As for vision of the future: I'll give my thoughts in a bit.
Yes!
Thank you so much Dana - so much richness in what you say here - I too got chills when you talk about holding the vision... And also thank you for your phrasing:
"it may be far more important to establish our relationship to the loom and the fabric (paradigm and myth) than it is to simply have a common myth...I'm not even sure having a common myth would be any progress at all unless we have also evolved a common capacity to be meta- myth- to hold our paradigms and myths as temporary stations an evolutionary process."

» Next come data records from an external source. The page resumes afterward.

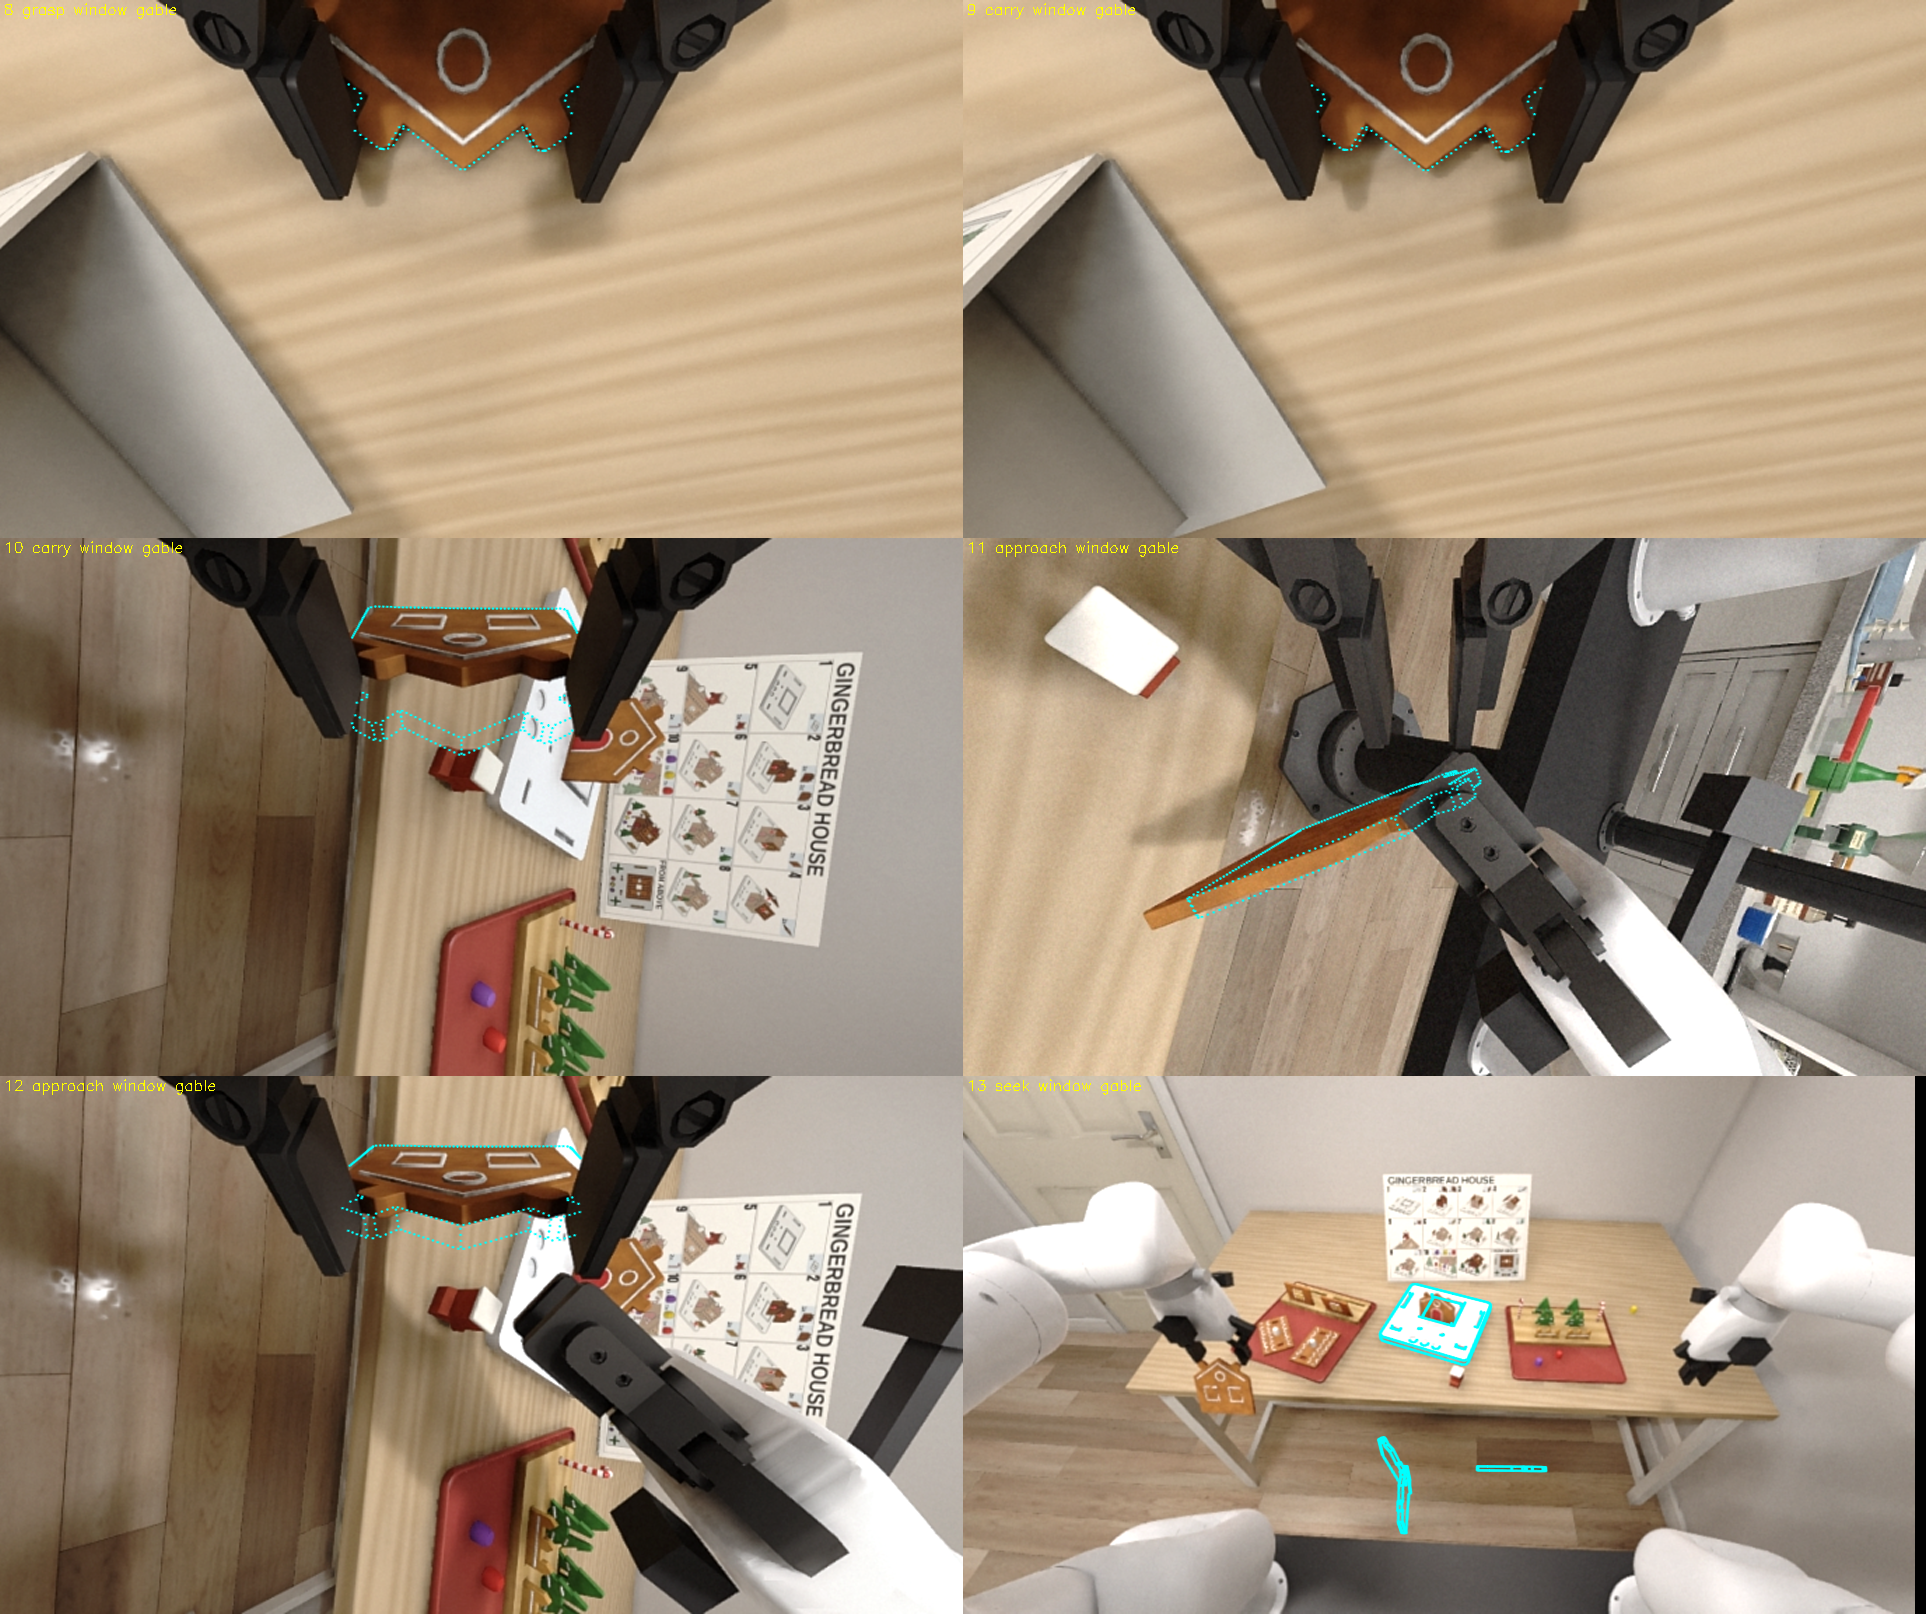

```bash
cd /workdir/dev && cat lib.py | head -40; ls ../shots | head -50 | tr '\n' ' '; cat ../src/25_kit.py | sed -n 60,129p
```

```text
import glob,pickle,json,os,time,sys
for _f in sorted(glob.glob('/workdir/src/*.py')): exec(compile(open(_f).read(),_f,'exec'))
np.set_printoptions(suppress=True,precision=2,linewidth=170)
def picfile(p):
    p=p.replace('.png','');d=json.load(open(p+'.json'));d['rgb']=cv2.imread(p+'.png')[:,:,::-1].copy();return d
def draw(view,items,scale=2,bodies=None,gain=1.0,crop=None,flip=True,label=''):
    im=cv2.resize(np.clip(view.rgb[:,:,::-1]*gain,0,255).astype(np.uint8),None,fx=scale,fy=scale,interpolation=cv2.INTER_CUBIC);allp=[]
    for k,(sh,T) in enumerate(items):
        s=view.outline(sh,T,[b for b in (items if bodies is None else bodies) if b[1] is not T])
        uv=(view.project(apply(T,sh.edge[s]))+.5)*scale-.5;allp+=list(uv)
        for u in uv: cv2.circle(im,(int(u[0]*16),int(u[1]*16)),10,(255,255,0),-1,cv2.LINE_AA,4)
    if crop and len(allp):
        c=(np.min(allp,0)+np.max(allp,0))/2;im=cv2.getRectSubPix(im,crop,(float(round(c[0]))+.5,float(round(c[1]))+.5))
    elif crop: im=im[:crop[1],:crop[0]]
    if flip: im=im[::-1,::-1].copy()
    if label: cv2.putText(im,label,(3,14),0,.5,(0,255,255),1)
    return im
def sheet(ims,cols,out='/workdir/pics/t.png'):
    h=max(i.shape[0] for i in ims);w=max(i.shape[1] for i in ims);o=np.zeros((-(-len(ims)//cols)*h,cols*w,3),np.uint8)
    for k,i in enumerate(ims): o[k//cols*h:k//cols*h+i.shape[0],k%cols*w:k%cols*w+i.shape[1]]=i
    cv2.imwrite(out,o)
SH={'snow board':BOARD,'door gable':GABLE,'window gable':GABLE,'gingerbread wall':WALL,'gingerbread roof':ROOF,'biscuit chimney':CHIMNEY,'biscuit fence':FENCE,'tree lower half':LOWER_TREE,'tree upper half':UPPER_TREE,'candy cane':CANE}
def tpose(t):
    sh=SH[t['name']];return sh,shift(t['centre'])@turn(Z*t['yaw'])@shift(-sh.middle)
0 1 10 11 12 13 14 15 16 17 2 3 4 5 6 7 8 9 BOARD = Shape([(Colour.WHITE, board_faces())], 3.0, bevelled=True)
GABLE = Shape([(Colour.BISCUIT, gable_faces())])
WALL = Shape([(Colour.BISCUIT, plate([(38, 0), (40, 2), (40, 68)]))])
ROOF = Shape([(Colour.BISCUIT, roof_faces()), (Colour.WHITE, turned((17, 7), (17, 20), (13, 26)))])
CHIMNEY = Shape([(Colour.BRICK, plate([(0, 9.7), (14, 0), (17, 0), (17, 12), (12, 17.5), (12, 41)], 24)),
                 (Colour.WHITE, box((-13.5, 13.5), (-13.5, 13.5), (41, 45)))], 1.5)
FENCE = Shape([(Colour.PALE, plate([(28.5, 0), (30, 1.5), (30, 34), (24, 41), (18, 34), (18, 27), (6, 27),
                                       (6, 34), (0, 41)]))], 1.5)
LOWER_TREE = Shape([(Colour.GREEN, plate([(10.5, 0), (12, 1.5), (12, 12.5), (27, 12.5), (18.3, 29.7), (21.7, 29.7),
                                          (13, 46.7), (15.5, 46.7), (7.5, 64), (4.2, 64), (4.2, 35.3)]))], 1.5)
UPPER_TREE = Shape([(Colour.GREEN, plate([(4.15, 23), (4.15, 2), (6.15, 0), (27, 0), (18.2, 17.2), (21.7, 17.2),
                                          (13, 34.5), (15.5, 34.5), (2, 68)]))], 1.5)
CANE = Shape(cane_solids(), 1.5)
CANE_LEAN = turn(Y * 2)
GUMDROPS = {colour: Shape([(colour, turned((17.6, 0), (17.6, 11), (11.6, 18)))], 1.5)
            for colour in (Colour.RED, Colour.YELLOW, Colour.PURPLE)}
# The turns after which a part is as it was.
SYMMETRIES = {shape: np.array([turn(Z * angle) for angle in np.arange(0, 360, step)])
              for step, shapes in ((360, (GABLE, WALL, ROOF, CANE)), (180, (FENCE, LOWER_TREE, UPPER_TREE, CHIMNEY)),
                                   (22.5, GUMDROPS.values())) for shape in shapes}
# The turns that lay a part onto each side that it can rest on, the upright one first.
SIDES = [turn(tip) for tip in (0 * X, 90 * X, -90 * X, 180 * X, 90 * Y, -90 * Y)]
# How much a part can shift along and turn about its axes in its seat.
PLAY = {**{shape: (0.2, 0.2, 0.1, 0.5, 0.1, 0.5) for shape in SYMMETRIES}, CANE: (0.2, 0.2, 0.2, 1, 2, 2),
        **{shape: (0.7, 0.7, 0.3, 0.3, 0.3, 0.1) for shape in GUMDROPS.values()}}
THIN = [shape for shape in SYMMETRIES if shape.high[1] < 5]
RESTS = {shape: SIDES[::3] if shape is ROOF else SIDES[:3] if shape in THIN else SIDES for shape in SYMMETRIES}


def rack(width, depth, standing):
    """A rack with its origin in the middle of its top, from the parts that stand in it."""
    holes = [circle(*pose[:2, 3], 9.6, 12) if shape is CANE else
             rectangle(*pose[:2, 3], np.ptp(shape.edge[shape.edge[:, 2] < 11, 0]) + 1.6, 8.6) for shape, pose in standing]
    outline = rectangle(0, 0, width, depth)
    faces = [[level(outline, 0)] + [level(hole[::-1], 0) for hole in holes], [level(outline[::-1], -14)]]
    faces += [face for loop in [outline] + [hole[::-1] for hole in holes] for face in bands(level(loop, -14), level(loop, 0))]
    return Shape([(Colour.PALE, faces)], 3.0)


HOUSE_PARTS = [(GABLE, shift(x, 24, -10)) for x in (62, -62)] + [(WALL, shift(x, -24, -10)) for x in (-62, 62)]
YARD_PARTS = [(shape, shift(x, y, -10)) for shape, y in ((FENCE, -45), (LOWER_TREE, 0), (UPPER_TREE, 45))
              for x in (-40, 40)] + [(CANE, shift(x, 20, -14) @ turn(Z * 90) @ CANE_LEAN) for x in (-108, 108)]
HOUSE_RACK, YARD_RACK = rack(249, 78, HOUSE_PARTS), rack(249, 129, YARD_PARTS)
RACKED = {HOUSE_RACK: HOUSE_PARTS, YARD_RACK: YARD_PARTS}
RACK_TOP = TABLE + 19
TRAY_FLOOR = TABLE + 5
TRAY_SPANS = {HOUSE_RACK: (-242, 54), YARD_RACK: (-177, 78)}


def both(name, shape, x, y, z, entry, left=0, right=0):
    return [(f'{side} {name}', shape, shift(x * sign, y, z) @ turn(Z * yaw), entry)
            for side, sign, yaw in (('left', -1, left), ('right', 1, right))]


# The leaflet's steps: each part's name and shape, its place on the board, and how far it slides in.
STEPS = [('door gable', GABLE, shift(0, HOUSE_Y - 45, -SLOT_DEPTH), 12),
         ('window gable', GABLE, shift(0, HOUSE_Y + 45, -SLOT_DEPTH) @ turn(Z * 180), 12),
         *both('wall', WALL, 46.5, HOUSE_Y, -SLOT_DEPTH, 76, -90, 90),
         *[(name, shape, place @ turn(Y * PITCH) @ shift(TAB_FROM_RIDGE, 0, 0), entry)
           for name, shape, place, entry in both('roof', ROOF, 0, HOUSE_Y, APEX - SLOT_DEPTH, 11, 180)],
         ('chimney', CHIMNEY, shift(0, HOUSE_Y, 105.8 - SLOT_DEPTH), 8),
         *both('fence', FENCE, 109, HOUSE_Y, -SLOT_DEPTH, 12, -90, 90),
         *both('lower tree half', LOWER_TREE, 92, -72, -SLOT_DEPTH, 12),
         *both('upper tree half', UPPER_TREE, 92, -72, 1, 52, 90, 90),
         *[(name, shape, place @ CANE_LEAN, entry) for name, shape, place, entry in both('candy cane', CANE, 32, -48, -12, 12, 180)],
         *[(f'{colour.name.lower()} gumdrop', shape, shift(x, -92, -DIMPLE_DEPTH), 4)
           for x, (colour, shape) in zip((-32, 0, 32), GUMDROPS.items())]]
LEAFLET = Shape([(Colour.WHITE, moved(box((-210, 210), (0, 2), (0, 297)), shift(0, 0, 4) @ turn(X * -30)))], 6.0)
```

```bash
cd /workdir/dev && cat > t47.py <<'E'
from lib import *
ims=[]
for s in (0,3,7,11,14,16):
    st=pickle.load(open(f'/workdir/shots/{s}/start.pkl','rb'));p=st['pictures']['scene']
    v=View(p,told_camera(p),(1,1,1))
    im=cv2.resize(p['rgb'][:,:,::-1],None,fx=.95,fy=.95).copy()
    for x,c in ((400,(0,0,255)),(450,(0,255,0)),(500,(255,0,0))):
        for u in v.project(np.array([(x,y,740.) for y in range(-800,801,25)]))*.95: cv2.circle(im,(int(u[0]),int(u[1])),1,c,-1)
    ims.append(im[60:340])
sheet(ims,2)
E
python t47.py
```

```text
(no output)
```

What you discribe is exactly what I hope to see come of the evolutionary perspective/story (& what the subtopic on perspectives was made for). I too have my own myths, night language, practices that work for me & through which I have committed to spirit. This meta-myth can hold that & yet it doesn't supplant it. If we move as you describe we truly hold something inclusive, generative, powerful - that connects without colonizing.
Bending the unfolding world
Dear Dana,
I'm in awe for what you wrote here and I specially 'subscribe' to your sentence:
"I have no doubt that if we hold a clear and resonant vision we will bend the unfolding world toward it."
For me that is what the Salon is really about.